Tennis balls used as a measure, 1580


A playster for an ague 

Take as much stone pitch to the value of a Tennis bal, and a spoonefull of Tarre, and a penniworth of Treacle and Rosen, to the value of a Tennis ball, and a spoonefull of Hony, boyle it over the fier in a little kettle, and stirre it all togeather till it be well melted, then take a new sheapes skinne, and make holes in it with a bodkin, and spreade the medicine on the fleshye side of the skinne, and lay it to the ache as whot as you may.

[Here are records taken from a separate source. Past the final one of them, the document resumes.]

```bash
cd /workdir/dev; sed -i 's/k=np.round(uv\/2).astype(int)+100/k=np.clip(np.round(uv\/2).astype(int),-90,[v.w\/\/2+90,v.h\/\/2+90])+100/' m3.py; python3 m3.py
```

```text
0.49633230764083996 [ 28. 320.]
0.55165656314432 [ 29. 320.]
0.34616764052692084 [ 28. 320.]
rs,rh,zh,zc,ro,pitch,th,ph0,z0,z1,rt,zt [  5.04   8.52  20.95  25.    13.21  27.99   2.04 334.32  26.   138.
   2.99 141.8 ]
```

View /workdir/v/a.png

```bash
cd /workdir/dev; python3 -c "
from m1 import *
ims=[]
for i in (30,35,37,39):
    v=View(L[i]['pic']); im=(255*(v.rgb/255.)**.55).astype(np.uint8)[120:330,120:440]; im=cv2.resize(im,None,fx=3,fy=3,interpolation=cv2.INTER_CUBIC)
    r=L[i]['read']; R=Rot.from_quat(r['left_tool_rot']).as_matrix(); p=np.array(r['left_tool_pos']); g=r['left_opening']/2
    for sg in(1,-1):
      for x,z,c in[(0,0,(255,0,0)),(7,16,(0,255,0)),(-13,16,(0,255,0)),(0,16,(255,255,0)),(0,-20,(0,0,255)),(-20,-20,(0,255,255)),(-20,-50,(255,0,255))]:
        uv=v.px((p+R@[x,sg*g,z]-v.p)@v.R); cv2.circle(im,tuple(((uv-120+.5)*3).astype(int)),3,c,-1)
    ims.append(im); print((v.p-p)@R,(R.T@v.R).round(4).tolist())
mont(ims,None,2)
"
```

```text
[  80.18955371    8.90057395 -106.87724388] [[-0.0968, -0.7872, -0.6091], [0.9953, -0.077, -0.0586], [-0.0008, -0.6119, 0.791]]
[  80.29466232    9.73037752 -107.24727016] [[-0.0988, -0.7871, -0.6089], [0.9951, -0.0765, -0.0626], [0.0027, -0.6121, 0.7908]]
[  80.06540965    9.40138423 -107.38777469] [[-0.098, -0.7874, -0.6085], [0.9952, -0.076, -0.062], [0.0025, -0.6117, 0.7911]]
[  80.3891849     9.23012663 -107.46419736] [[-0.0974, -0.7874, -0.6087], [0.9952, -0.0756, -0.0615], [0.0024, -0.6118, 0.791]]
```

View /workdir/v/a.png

An Hospitall for the Diseased, by T C, London 1580

Rosen would be resin, and 'whot' is 'hot'. 'Value' here is presumably used to mean 'size' or 'weight', since the monetary value of what is being measured is explicit - ' a penniworth of treacle and rosen'. This is the earliest example I have come across of an item of specifically sports equipment being used as a non-metaphorical referent outside the field of sport - it's not uncommon to see distances measured by lances or arrows, which would have been used as sporting items, but they are primarily weapons. There's an assumption too in the reference that people dispensing medicine would have a good idea of the size and weight of a tennis ball.

Tuesday 4 December 2012

For sinews that be broken in two

Take Wormes while they be knite, and looke that they departe not, and stamp them, and laye it to the sore, and it will knit the sinewes that be broken in two.
from The Good Huswife's Jewell, 1596

There's a mixture here of the doctrine of signatures and curiously possible viable medicine. The worms would be earthworms, 'knite' - that is knitted together, or mating. The instructions say that you must pulverise them before they separate. The intention here is to use two things which are more often separate, but at certain times come together. Mash them and you catch their 'essence of togetherness'. Current research in the west indicates that earthworms have antibacterial properties, though whether these would help to knit together torn sinews is not known. But certainly pulverised earthworm was a much-used ingredient in early modern western medicine, and is still used in the east. A sad end for them in this case, though following the established literary pattern of the lovers united in death.